Тут пора мне сделать отступление. С некоторых пор есть у меня заочный собеседник, в глазах которого хотел бы я выглядеть по крайней мере хорошо. А как он появился в моей жизни — целая история, к этой главе никак не относящаяся. Ибо она — о торжестве той внутренней интеллигентности, которая порой бывает вознаграждена. То есть к моей сугубо назидательной книжке прямое отношение имеет. Я как-то выступать приехал в некий большой город (я все детали утаю, поскольку ни к чему они). И целый день я был свободен. Гулять по этому промышленному центру, доведенному годами советской власти до безликости из фантастических романов, не хотелось мне никак, и я проездил целый день в автомобиле своих местных импресарио, которые по разным поводам мотались по городу. По дороге я немножко выпивал, мне было хорошо и безразлично.
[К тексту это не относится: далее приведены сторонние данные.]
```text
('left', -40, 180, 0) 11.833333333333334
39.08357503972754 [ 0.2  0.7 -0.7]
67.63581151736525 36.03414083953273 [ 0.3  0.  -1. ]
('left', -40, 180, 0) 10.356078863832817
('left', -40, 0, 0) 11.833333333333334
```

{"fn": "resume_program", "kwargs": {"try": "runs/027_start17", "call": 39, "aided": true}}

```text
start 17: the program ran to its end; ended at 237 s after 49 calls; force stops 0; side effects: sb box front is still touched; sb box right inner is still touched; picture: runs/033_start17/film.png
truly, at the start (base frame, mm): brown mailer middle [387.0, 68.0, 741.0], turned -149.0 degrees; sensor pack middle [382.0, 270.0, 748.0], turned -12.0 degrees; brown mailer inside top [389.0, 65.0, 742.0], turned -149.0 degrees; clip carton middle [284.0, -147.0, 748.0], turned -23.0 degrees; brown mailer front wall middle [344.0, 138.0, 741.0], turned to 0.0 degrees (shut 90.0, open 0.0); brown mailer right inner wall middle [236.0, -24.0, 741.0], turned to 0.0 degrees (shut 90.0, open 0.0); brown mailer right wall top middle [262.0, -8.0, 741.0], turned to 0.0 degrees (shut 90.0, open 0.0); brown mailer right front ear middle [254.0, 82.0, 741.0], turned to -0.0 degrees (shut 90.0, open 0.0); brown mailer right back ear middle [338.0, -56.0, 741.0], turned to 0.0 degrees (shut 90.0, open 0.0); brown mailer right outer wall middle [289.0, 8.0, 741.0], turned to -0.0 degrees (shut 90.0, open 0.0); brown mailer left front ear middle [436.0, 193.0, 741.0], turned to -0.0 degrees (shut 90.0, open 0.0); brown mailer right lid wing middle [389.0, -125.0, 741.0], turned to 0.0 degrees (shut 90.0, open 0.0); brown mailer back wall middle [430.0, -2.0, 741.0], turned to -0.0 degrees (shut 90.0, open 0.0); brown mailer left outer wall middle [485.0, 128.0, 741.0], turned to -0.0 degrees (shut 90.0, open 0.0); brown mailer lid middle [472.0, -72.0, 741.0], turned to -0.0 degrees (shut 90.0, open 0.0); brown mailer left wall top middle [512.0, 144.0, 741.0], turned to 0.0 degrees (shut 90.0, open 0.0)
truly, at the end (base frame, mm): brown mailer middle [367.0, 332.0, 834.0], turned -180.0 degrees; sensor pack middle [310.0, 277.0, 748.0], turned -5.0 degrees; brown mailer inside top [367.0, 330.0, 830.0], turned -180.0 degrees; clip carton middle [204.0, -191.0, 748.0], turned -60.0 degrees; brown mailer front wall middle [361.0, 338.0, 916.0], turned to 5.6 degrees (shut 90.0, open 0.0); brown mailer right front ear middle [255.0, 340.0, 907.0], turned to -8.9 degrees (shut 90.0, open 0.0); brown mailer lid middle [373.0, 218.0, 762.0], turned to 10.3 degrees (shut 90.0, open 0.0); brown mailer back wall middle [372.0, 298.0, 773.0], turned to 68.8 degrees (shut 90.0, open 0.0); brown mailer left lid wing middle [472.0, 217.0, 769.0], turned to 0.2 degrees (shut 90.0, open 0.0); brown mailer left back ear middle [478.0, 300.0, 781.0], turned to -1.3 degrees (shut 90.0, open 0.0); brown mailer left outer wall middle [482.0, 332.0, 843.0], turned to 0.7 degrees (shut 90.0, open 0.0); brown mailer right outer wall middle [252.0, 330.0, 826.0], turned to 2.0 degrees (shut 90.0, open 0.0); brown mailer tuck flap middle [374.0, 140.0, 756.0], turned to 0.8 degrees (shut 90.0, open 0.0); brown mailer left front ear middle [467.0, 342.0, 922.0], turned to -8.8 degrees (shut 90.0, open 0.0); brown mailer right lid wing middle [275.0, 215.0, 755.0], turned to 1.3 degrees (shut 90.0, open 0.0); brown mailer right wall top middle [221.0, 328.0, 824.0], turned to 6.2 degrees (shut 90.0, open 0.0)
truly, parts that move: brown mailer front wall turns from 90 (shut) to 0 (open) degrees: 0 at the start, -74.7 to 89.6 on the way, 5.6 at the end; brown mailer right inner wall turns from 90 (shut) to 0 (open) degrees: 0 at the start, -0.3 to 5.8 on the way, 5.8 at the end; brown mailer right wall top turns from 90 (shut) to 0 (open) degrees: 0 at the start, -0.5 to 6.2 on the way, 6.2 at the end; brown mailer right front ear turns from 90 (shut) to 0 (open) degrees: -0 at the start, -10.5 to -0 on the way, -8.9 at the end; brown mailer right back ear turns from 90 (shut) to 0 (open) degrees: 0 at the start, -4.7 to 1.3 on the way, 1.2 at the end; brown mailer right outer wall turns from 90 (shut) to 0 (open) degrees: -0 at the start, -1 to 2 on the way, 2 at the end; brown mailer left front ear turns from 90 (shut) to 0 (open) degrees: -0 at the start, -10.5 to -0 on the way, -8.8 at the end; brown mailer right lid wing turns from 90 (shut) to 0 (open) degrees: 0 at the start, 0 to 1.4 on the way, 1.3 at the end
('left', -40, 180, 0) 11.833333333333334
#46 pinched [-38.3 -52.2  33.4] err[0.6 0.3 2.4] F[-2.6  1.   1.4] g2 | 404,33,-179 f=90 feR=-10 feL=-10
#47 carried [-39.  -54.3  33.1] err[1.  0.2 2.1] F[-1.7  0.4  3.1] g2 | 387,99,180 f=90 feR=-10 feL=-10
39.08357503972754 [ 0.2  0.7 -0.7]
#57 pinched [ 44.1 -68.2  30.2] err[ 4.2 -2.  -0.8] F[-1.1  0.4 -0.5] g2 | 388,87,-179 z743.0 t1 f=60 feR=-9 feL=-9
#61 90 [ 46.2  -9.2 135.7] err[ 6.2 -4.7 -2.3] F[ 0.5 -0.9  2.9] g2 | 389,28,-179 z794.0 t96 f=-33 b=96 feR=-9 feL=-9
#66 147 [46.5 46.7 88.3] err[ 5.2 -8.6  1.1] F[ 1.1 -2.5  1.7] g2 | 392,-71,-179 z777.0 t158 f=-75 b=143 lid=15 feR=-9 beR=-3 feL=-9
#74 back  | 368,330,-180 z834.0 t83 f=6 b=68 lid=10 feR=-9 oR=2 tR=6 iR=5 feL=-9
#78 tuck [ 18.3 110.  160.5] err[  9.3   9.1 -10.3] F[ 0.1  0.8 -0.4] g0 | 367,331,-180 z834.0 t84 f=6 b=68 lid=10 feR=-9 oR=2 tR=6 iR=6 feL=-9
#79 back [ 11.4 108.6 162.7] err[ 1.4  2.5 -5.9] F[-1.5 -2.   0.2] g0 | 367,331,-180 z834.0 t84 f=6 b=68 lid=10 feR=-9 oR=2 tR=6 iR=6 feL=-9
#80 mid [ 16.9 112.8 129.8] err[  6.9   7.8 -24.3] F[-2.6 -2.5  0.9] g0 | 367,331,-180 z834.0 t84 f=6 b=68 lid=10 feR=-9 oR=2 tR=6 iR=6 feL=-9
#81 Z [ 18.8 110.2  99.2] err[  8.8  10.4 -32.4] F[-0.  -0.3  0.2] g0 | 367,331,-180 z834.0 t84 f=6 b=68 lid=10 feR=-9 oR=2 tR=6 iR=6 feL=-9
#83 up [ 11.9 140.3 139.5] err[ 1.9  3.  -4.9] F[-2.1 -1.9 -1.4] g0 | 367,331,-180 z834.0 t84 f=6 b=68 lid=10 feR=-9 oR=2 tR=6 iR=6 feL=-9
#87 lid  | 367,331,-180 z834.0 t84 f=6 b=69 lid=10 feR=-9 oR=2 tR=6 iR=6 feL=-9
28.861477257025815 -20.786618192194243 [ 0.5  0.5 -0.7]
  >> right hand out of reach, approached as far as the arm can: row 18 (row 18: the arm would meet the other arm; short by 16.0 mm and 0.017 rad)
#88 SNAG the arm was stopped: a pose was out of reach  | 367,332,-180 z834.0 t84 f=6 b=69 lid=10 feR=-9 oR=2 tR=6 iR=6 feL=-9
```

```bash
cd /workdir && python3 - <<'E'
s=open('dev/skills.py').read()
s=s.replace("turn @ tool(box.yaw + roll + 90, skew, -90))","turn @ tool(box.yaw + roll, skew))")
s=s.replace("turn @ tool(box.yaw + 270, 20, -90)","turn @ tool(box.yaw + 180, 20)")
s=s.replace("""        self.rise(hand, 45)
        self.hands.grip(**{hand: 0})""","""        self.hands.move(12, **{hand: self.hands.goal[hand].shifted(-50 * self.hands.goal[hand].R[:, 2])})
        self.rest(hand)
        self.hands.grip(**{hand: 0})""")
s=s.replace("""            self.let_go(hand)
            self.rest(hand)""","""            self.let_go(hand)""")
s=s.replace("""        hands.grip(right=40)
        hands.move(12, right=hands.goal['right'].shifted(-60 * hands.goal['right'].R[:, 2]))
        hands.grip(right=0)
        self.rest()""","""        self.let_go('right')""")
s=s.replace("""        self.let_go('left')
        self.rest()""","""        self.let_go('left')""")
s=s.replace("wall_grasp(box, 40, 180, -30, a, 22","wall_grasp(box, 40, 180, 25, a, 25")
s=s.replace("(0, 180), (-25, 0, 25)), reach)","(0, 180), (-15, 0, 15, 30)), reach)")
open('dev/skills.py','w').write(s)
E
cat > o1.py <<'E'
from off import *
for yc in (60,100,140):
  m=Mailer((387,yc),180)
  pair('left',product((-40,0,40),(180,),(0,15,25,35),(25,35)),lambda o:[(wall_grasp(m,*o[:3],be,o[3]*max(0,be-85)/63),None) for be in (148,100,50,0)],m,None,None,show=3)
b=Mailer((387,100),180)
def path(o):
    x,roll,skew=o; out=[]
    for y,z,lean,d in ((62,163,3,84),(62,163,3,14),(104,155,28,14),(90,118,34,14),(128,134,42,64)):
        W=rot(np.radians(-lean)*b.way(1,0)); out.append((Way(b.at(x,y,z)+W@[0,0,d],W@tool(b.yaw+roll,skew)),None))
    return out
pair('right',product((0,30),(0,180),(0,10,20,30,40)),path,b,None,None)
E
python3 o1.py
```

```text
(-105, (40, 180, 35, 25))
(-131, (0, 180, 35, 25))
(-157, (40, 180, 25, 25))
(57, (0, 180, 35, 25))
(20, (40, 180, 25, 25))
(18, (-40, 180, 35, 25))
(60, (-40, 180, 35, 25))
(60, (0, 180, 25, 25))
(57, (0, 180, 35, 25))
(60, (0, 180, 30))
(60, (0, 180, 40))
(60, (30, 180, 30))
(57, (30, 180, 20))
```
А где-то на закате тормознули они возле двухэтажного складского вида помещения, пристроенного к жилому дому, и пошли туда, оставив меня в машине. Я выкурил, их ожидая, сигареты две и оглядел окрестности, поскольку писать очень захотел. По-маленькому было тут легко сходить, не вылезая из машины, пешеходов не было почти, а рядом были даже кустики. Но я (по пьянке, видимо, поскольку раньше и потом я писал всюду и везде) подумал вдруг возвышенно и страстно, что я ведь не животное какое — нет, я человек, и я звучу гордо, и ничто человеческое мне не чуждо, и не буду писать я в кустах, как кошка, мама не тому меня учила. И я побрел на этот склад, я полон был высокого сознания своей высокой правоты.

А дверь толкнув, я оказался в неожиданно большом и светлом зале, где по стенам аккуратнейше на стеллажах стояли книги в диком множестве, в уютных выгородках сидели люди за компьютерами, — такая была смесь отменно сделанного магазина и издательства. Я закурил — никто не стал мне делать замечание, и потому я сигарету тут же потушил, и тут увидел, что сидевшие меня узнали: двое зашушукались, на меня глядя и улыбаясь, к ним подошел третий, а с лестницы, ведущей на второй этаж, спускался торопливо человек, явно направлявшийся ко мне. А я — непроницаемо и вдохновенно смотрел на книги. И лучше я пописал бы в кустах, печально думал я.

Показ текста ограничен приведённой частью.